With mobile clients, the latency kills more than the data package size. While you should not send more data than you are going to consume, node by node is not a good method to employ. This is not as much a battery answer as a user experience answer.
The best way to architect for mobile is find the right bite size for the meal. In other words, you don't send 10,000 records at one time, but you don't send a grid of 10 items 1 row at a time.
Depending on image size, you should send the image directly (base64 encoding is common) and not as a link. An exception would be sending the user to a web page and letting them browse, but then it is not really a "mobile application" any more, right?
I am developing a Windows Phone app where users can update a list. Each update, delete, add etc need to be stored in a database that sits behind a web service. As well as ensuring all the operations made on the phone end up in the cloud, I need to make sure the app is really responsive and the user doesn’t feel any lag time whatsoever.
What’s the best design to use here? Each check box change, each text box edit fires a new thread to contact the web service? Locally store a list of things that need to be updated then send to the server in batch every so often (what about the back button)? Am I missing another even easier implementation?
Thanks in advance,
Data updates to your web service are going to take some time to execute, so in terms of providing the very best responsiveness to the user your best approach would be to fire these off on a background thread.
If updates not taking place (until your app resumes) due to a back press is a concern for your app then you can increase the frequency of sending these updates off.
Storing data locally would be a good idea following each change to make sure nothing is lost since you don't know if your app will get interrupted such as by a phone call.
You are able to intercept the back button which would allow you to handle notifying the user of pending updates being processed or requesting confirmation to defer transmission (say in the case of poor performing network location). Perhaps a visual queue in your UI would be helpful to indicate pending requests in your storage queue.
You may want to give some thought to the overall frequency of data updates in a typical usage scenario for your application and how intensely this would utilise the network connection. Depending on this you may want to balance frequency of updates with potential power consumption.
This may guide you on whether to fire updates off of field level changes, a timer when the queue isn't empty, and/or manipulating a different row of data among other possibilities.

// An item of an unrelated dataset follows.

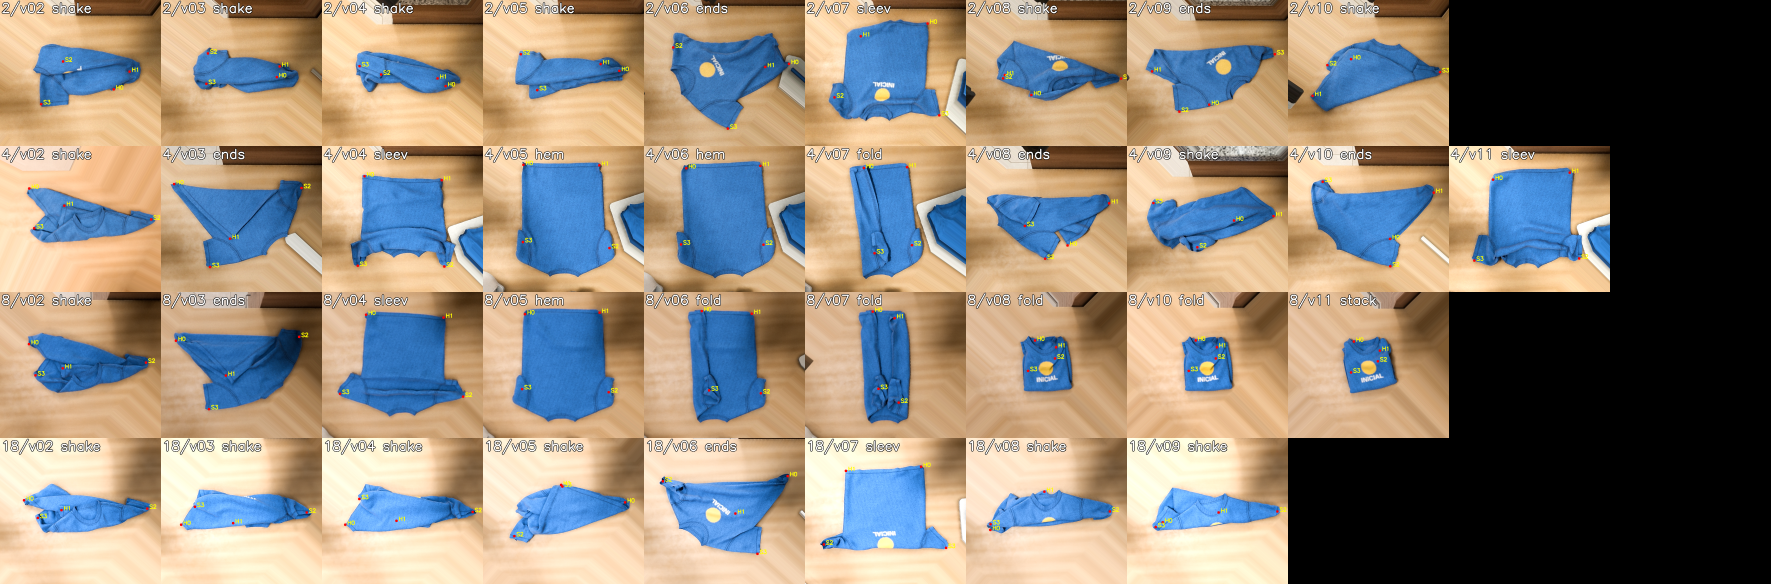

General efficiency guidance with mobile network communications is to have larger and less frequent transmissions rather than a "chatty" or frequent transmissions pattern, however this is up to you to decide what is most applicable for your application.
You might want to look into something similar to REST or SOAP.
Each update, delete, add would send a request to the web service. After the request is fulfilled, the web service sends a message back to the Phone application.
Since you want to keep this simple on the Phone application, you would send a URL to the web service, and the web service would respond with a simple message you can easily parse.
Something like this:
http://webservice?action=update&id=10345&data=...
With a reply of:
Update 10345 successful
The id number is just an incrementing sequence to identify the request / response pair.
There is the Microsoft Sync Framework recently released and discussed some weeks back on DotNetRocks. I must admit I didnt consider this till I read your comment.
I've not looked into the sync framework's dependencies and thus capability for running on the wp7 platform as yet, but it's probably worth checking out.
Here's a link to the framework.
And a link to Carl and Richard's show with Lev Novik, an architect on the project if you're interested in some background info. It was quite an interesting show.